Bene, oggi non è andata così male e nessuno sa cosa potrebbe portare il futuro. Domani potrebbe essere meglio. Quindi va bene. Almeno per ora.
“Non è niente”, disse Haruhiro.
“Va bene”, rispose Manato, “va bene, allora.”
“Va bene!” Ranta balzò improvvisamente giù dalla cuccetta superiore. “Sto andando!”
“Eh?” Haruhiro si mise a sedere. “Dove stai andando?”

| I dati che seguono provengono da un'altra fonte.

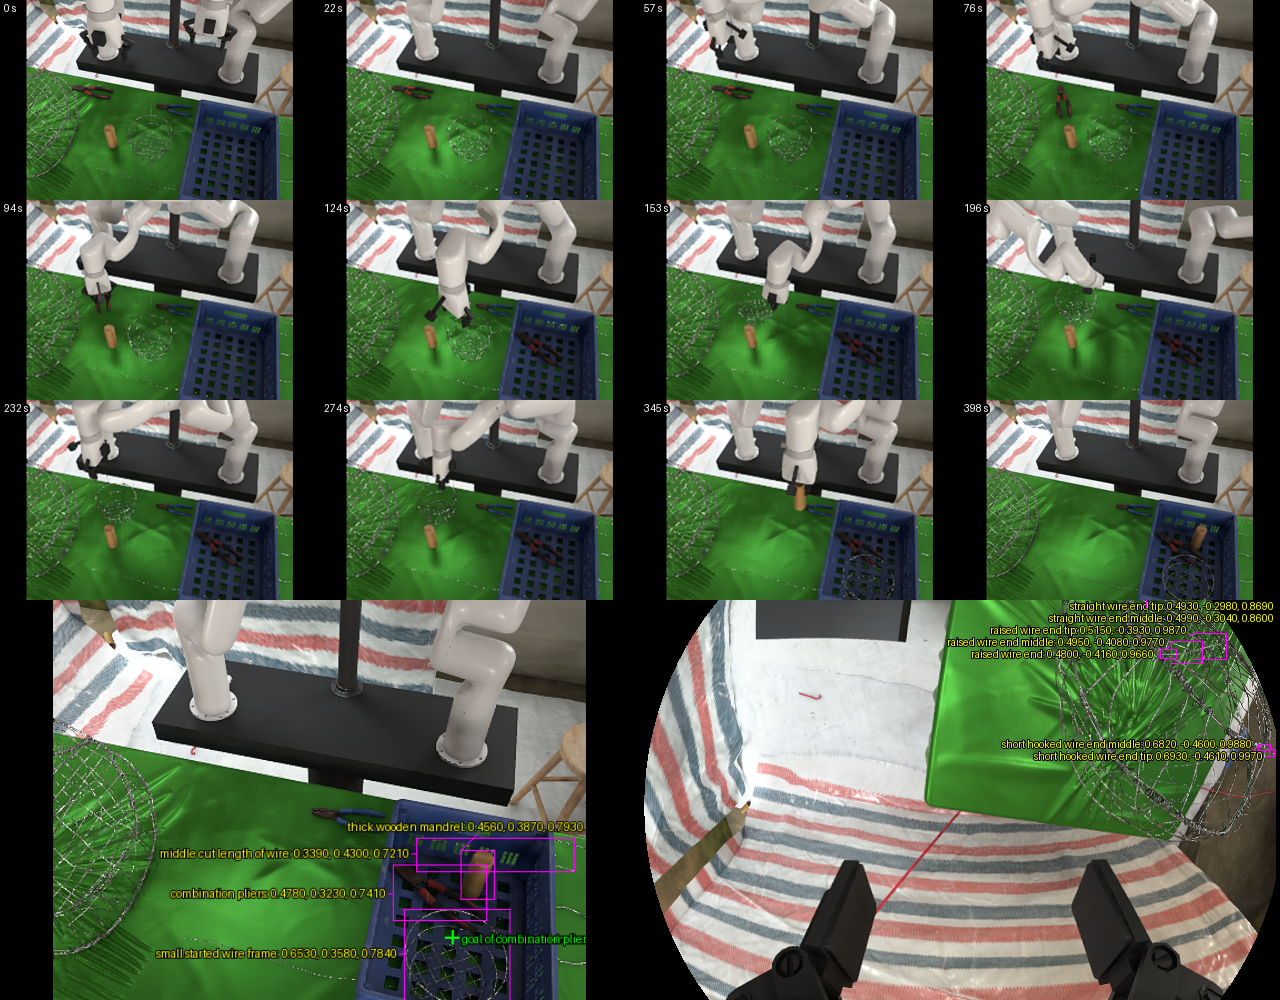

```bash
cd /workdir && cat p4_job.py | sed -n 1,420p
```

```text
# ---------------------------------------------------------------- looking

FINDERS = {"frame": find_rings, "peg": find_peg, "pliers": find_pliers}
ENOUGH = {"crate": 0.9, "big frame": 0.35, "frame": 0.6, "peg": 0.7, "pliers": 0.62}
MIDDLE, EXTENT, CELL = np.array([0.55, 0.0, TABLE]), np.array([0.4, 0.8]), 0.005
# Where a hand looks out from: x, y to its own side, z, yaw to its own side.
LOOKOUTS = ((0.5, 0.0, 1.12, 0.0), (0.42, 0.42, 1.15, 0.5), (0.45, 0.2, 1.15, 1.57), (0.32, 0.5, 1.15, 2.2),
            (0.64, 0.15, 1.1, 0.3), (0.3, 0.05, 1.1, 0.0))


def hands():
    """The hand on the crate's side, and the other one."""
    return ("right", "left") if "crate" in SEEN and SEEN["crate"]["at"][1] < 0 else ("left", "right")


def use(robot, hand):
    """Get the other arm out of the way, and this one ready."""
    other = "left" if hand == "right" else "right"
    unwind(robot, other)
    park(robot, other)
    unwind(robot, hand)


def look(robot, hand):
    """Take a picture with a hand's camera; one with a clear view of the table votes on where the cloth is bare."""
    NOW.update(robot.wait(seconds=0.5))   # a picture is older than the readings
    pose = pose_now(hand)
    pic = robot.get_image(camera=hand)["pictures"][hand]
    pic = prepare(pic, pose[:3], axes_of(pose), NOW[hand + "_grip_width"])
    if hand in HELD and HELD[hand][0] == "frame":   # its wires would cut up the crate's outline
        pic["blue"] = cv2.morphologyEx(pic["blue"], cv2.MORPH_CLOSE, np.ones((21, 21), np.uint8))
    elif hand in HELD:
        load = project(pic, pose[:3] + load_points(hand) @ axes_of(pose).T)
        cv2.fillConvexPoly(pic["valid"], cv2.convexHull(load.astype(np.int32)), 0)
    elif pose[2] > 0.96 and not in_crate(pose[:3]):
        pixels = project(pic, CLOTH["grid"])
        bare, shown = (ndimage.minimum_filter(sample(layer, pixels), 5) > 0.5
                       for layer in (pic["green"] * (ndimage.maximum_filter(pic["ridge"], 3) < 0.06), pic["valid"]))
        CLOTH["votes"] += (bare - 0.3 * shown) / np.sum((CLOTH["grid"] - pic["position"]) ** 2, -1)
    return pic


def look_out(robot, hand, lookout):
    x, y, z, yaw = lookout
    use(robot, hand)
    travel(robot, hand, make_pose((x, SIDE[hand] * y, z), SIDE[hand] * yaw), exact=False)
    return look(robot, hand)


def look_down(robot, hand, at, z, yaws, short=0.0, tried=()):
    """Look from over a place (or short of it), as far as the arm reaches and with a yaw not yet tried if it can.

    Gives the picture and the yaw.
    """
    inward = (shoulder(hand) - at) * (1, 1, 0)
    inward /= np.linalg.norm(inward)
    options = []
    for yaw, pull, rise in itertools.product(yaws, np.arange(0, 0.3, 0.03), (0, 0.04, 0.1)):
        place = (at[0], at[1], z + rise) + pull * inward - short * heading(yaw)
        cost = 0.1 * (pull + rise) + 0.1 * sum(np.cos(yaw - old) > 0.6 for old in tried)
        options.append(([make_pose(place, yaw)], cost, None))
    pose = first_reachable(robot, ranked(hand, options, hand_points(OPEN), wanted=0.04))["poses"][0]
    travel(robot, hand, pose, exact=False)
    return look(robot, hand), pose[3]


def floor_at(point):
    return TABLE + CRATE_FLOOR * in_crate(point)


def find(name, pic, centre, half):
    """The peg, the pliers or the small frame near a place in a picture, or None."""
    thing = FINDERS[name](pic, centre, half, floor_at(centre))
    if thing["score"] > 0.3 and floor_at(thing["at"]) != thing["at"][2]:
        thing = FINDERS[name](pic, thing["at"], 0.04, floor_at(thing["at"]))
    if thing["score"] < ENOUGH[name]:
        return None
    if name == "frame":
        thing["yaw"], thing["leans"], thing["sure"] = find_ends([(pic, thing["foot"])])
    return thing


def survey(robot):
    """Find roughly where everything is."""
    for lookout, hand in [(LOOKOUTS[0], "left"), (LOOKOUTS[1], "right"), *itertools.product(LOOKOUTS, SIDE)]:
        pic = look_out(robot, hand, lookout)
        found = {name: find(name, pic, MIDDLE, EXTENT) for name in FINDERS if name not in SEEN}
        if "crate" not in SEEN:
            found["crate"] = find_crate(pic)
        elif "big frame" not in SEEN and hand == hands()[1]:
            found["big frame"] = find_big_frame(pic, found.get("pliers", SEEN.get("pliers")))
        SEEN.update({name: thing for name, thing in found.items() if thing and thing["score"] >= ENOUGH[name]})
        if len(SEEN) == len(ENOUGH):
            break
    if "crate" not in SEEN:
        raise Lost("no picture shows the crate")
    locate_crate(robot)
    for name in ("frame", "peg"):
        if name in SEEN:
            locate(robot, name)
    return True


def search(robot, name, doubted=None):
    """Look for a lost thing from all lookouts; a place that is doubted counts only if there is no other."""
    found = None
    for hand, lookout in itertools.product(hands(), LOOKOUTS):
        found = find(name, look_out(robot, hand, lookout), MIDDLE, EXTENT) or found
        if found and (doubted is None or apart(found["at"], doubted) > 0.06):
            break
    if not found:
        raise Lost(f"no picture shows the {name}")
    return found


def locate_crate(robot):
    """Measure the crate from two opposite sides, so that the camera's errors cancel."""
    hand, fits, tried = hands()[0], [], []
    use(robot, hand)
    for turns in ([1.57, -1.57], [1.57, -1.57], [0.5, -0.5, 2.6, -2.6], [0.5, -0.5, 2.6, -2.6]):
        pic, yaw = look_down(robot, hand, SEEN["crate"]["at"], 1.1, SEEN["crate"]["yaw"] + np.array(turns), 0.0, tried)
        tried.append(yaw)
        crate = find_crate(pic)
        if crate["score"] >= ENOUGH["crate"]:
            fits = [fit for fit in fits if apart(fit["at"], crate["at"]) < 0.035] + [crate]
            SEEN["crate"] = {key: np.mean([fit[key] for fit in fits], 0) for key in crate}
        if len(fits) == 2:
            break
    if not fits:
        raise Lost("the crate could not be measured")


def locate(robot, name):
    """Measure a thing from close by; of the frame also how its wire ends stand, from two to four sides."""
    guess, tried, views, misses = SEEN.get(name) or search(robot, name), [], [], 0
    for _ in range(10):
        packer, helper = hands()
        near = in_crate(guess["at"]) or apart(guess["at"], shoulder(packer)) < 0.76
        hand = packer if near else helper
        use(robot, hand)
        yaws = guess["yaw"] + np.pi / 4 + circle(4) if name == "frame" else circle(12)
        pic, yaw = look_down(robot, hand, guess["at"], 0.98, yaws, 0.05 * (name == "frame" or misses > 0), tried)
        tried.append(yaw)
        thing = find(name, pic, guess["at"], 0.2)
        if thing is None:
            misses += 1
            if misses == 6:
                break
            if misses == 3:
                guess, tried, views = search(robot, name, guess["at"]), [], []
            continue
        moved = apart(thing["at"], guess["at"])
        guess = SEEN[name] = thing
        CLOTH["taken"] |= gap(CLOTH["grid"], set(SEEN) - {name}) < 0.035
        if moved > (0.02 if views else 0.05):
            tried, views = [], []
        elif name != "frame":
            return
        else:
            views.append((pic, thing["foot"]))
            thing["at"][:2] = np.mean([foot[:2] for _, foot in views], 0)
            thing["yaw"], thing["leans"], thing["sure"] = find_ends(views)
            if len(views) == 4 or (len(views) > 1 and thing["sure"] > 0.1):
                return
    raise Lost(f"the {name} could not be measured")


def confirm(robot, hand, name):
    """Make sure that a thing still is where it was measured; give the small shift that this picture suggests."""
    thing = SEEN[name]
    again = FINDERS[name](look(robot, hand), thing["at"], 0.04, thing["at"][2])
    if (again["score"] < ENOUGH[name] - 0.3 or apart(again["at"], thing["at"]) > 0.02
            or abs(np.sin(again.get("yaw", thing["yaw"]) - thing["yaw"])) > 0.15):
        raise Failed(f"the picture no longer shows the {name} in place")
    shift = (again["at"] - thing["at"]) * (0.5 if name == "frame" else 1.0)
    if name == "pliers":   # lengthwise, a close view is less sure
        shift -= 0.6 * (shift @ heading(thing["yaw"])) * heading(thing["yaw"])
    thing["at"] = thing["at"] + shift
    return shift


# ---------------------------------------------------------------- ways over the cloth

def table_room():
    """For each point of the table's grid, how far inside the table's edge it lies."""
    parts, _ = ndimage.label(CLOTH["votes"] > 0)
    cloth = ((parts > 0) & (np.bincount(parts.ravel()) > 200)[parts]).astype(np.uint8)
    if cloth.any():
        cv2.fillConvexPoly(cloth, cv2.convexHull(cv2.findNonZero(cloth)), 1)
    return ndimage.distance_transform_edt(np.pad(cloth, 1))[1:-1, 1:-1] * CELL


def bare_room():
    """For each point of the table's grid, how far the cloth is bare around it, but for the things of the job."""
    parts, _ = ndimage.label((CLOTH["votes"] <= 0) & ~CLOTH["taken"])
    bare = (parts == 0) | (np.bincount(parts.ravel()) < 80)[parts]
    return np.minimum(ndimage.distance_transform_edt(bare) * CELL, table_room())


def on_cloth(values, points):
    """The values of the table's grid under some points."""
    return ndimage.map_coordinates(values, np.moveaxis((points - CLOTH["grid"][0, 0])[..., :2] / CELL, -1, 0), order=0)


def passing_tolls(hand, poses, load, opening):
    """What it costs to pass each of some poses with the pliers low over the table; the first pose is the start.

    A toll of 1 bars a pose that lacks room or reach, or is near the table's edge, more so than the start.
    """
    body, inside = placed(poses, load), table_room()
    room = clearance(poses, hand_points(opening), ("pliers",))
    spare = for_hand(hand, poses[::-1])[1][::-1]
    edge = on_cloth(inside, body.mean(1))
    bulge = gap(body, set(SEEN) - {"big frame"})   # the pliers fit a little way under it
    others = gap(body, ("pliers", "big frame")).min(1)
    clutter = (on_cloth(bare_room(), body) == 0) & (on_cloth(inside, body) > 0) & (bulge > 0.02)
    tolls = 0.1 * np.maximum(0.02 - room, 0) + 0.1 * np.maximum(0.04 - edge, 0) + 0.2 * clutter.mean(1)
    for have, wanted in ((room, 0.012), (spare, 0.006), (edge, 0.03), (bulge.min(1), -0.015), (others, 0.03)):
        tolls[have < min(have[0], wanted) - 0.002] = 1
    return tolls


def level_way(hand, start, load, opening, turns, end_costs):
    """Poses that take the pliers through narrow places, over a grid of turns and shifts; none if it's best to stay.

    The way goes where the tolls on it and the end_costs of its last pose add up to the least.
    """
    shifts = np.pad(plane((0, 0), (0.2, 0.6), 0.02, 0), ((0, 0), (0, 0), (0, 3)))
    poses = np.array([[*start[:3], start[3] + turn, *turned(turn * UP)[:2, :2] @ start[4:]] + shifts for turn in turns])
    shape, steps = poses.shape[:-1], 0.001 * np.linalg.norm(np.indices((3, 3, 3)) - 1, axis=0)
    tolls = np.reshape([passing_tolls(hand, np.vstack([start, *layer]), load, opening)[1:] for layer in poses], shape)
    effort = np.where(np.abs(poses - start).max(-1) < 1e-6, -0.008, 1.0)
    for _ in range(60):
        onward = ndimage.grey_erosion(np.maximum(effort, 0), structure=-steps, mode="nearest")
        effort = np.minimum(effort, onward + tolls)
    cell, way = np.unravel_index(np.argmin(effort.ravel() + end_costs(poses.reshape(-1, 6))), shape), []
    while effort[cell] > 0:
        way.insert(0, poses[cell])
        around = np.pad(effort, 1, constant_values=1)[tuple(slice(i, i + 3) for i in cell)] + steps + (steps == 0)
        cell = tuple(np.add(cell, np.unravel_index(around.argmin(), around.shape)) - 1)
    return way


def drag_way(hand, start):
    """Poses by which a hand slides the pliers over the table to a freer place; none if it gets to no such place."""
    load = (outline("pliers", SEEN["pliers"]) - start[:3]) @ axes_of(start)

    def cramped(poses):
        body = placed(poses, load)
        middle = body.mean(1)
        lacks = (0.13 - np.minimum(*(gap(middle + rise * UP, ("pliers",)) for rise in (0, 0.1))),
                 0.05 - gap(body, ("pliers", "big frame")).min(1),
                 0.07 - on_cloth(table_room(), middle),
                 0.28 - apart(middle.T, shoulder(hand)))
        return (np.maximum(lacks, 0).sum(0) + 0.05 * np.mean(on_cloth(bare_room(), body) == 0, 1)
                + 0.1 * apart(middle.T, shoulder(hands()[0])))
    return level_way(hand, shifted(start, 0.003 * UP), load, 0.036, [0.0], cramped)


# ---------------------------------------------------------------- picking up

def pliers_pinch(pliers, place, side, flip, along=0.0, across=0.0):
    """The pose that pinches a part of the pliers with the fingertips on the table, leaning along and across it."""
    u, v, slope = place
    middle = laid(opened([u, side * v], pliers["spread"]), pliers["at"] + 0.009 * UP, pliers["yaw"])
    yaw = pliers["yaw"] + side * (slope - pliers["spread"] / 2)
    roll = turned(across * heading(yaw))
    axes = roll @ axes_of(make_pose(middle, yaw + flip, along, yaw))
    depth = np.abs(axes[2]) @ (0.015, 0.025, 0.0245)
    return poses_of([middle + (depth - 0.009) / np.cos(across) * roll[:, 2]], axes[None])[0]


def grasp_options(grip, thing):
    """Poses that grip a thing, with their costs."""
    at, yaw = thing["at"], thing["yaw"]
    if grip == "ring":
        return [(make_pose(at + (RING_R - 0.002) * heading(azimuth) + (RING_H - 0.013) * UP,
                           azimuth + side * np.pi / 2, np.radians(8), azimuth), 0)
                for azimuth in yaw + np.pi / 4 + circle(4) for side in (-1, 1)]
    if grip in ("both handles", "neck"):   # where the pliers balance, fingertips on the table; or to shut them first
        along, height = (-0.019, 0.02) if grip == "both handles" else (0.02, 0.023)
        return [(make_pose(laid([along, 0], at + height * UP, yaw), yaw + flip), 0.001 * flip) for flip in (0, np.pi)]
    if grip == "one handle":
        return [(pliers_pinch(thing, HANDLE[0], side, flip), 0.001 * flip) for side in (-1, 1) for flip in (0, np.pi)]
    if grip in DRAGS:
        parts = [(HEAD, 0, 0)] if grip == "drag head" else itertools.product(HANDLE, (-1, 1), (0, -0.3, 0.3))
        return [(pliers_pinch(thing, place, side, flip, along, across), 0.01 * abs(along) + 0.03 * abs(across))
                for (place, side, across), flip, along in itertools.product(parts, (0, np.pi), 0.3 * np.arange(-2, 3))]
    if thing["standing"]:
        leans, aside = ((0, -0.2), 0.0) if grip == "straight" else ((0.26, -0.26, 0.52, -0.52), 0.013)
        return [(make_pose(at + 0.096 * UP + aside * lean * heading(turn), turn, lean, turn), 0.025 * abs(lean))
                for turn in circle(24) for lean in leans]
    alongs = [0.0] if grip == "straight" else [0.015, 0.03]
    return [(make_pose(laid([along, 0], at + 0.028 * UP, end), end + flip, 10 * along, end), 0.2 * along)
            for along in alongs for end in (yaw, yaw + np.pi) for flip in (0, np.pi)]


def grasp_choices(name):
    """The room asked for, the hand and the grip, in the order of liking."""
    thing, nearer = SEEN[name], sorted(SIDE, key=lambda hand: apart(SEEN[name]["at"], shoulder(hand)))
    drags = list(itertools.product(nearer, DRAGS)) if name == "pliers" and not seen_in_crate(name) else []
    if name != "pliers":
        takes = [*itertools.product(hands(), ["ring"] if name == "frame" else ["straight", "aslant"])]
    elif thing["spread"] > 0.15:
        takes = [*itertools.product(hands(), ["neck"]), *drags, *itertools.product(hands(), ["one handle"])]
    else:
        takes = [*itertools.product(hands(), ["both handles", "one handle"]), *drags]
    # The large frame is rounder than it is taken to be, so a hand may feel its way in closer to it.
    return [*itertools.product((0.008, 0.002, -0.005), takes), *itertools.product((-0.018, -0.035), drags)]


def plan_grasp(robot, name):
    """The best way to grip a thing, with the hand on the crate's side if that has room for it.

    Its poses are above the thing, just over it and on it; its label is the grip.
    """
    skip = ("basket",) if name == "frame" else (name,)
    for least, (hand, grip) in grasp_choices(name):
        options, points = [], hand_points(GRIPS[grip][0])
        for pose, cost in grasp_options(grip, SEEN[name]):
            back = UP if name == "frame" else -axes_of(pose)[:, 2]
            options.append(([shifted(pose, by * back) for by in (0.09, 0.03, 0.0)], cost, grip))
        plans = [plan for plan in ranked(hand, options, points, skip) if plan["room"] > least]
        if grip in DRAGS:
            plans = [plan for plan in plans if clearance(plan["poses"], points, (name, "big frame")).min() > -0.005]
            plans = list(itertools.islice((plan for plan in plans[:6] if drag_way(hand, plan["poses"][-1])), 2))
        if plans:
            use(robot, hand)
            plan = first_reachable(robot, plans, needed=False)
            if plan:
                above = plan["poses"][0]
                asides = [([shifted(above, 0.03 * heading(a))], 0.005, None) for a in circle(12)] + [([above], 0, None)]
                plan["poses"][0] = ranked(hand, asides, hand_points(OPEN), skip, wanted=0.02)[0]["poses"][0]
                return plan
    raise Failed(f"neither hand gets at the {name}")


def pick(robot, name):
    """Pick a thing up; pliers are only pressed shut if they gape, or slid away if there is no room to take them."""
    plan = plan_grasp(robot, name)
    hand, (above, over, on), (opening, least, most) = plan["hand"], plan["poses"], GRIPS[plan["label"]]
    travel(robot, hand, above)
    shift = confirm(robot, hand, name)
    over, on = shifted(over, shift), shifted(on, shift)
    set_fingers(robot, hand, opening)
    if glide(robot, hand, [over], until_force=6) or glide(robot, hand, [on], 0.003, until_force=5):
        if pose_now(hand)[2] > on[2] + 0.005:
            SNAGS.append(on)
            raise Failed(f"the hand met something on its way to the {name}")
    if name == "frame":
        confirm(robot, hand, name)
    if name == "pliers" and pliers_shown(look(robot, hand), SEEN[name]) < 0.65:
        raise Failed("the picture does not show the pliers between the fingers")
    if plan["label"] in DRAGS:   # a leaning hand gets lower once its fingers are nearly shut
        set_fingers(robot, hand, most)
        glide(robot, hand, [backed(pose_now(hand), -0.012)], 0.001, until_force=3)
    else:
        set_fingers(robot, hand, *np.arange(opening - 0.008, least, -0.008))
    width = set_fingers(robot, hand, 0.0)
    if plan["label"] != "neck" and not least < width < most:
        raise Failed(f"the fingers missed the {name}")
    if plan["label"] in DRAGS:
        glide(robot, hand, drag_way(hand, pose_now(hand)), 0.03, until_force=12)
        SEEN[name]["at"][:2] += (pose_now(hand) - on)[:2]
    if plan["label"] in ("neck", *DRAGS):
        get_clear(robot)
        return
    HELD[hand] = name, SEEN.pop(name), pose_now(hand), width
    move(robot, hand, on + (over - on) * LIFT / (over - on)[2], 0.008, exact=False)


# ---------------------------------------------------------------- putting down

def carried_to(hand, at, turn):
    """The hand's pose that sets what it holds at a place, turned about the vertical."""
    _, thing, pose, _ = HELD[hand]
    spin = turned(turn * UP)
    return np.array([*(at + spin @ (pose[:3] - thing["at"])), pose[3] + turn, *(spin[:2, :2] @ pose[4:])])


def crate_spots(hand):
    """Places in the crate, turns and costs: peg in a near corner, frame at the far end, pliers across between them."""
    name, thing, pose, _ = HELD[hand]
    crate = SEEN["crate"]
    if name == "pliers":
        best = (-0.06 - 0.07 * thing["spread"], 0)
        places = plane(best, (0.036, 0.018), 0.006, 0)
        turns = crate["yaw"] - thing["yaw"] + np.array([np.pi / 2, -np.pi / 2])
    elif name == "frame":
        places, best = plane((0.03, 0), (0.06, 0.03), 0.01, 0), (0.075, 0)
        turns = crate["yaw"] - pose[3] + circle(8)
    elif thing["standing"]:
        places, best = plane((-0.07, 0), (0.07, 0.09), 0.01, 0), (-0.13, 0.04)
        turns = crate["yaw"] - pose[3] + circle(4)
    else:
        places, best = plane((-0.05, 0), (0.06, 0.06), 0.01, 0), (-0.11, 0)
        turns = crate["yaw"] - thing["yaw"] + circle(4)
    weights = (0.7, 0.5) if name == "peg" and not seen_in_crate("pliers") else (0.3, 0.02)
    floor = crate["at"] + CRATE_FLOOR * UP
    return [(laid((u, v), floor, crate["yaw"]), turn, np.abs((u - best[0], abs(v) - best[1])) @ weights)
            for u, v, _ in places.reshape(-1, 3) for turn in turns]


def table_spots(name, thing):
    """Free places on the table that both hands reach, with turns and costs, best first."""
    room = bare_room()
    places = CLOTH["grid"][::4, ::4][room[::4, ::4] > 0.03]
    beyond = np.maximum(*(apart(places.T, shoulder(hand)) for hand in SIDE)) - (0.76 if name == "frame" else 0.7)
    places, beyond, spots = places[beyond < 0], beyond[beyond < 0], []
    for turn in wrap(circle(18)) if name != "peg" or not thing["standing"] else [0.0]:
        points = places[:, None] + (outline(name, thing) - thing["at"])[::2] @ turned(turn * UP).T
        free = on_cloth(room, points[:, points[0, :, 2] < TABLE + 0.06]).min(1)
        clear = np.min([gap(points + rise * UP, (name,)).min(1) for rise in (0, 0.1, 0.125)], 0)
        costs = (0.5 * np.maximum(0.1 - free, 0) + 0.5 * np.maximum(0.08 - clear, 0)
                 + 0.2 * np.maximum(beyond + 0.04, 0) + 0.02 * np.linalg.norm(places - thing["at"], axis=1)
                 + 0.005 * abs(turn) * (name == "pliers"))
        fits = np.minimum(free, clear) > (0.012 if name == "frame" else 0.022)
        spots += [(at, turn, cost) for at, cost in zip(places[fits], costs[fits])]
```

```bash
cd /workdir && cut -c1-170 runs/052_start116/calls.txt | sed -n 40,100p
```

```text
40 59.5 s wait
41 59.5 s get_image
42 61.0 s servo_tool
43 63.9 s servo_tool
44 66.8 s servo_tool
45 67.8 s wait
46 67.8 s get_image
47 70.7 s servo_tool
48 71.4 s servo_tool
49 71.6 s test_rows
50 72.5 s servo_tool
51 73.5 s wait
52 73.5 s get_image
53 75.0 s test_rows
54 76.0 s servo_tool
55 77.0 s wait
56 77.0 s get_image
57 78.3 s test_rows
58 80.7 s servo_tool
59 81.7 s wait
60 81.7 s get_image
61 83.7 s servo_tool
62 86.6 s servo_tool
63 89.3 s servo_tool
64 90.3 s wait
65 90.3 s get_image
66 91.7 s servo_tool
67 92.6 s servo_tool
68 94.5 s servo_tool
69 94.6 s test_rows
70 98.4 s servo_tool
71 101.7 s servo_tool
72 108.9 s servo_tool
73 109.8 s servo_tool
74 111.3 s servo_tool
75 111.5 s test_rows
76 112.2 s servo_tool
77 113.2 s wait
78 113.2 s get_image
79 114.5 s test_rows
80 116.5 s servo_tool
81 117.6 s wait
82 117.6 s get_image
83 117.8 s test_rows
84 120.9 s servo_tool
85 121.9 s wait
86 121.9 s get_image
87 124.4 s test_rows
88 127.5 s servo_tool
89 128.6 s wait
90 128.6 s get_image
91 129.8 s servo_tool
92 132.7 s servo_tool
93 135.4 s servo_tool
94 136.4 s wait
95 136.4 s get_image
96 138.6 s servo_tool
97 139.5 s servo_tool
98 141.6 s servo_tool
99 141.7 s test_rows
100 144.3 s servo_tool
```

“L’ho lasciato andare ieri,” disse Ranta con uno sguardo stranamente severo sul viso. “Ma non posso farlo oggi. Un uomo deve fare ciò che deve fare un uomo. “
“Eh …? Non hai alcun senso qui. “
“Sei così ottuso. Come puoi non capire? È ovvio. Vado al bagno. Il bagno.”
“Il bagno? Per cosa?”
“Le ragazze sono lì adesso, giusto? Sono completamente nude, si lavano i capelli e il corpo. E se lo sono, c’è solo una cosa che dovrei fare, giusto …? “
“T-Tu— Non puoi pensare— Di sbirciare—”
“Eheheheh. Ecco che arriva Ranta! “
“Aspetta, non puoi farlo!” Haruhiro scese dal letto, inseguendo Ranta. Ma Ranta era incredibilmente veloce in momenti come questo. Non è stato in grado di prenderlo fino alla stanza da bagno.
Il bagno era fuori. Era annesso alla locanda, ma era in una dependance, quindi sarebbe stato più preciso chiamarla capanna da bagno. Ranta si accovacciò, premendo l’orecchio contro la porta.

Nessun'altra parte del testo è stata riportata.